Thétanis, de son côté, discute aussi tranquillement avec deux femmes tandis que leurs congénères préfèrent rester en silence entre elles et que les hommes de notre groupe se sont résignés à être mis à l'écart. Ils savent ce que ces femmes ont vécu et sont parfaitement conscients du fait que, pour le moment, il ne faut pas forcer les choses.

Le dôme se rapproche de plus en plus. À présent, je peux distinctement voir son immense coque en verre. Les barreaux les plus transparents que je ne n'ai jamais vus. L'angoisse menace de s'emparer de moi à chaque instant, mais lorsque je sens qu'elle commence à prendre trop de place, j'applique le conseil de Thétanis. Je me remémore, encore et encore, les raisons pour lesquelles je suis ici. Les raisons pour lesquelles j'ai intégré les infiltrés. Et la détermination refait surface aussi vite que l'angoisse retourne se terrer dans mes entrailles.

— On y est, me souffle Emmée quelque temps plus tard.

Les trente minutes se sont écoulées tellement vite...

— Tu vois l'arbre avec les feuilles mauves en forme de cœur rond ? me demande-t-elle.

Je hoche la tête. À une dizaine de mètres à peine, un arbre centenaire s'élève vers le ciel. À ces côtés, une plaque en métal est incrustée dans le sol.

— C'est ça, l'entrée directe pour le Bordel ? lâché-je, acerbe malgré moi.

Rien que le fait de penser que le gouvernement est assez sadique pour rejeter des personnes hors de l'Enceinte en faisant tout pour leur faire perdre toute leur humanité, puis pour leur offrir une « chance » d'y revenir de cette manière fait bouillir mon sang de rage. Ils nous déshumanisent avant de se servir de nous pour assouvir leurs besoin Durant toutes ces années dans le dôme, j'avais tort. Ils ne nous prennent pas pour des plantes. Les plantes sont vivantes. À leurs yeux, nous ne le sommes pas.

Voilà que mon esprit se remet à divaguer. Ça a toujours été son meilleur moyen de défense quand j'habitais encore dans l'Enceinte. Il le faisait régulièrement. C'était l'un des rares points positifs en moi : ça permettait aux autres de me croire toujours dans la lune et un peu simplette. Après tout, c'est tout ce qu'on demande aux femmes là-bas. Je me rends compte seulement maintenant que ces dernières semaines, ça m'arrivait beaucoup moins souvent qu'auparavant.

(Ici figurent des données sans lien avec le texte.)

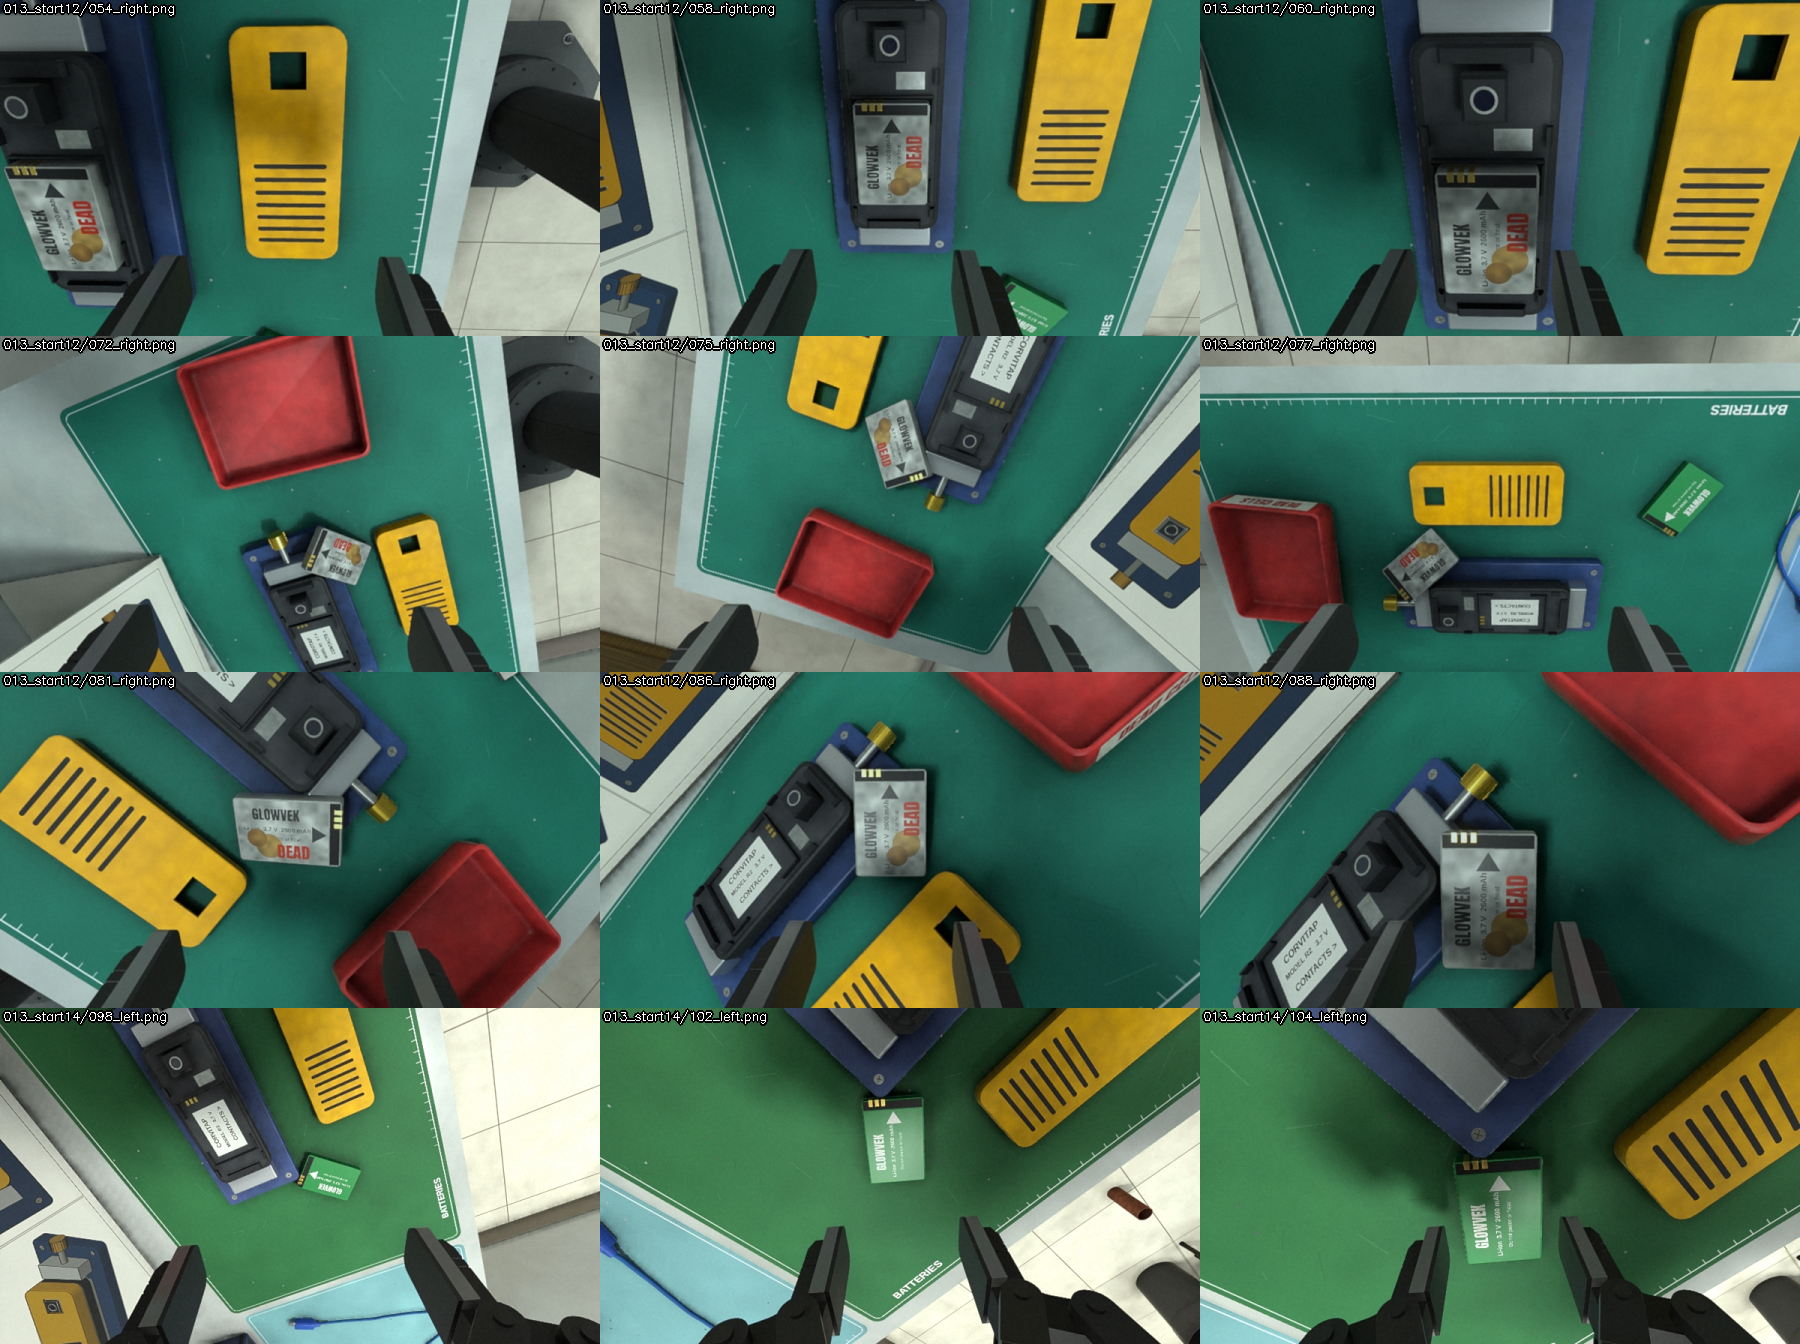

Devant nous, Thétanis s'arrête soudain et se tourne vers moi en attendant qu'on le rejoigne.

— Ça va aller ? s'enquiert-elle.

J'inspire profondément avant de lui répondre :

— Ça va aller.

Hors de question que ça n'aille pas. Je ne suis pas ici pour retourner vivre dans cette cage dorée. Je suis ici pour me battre pour la liberté. Ma peur. Mon angoisse. Rien ne peut être plus important que ça.

— Comment ça marche pour qu'on vienne nous ouvrir ? demande Shallan aux autres femmes quand nous nous approchons tous de la plaque en métal.

— On n'est jamais restée suffisamment proches pour le savoir, avoue Emmée.

Shallan inspire en se frottant la joue.

— Bon, on se débrouillera. Merci à vous toutes de nous avoir escortés jusqu'ici. Yaram, changement de programme. Tu vas les conduire jusqu'au camp de secours de Fianée, il doit être à deux ou trois heures de marche, pas plus. En longeons le dôme de loin, tu devrais tomber dessus sans croiser de mutants. Ils ne viennent généralement pas aux abords de l'Enceinte d'après ce que des secouristes m'ont dit. Puis tu devras rejoindre, Allenia, le dôme libre. Fiannée pourra te faire une carte. Allenia est au courant de notre mission et se tient déjà prête à nous envoyer des renforts si besoin. Il faudra que tu guettes l'arrivée d'un message de notre part.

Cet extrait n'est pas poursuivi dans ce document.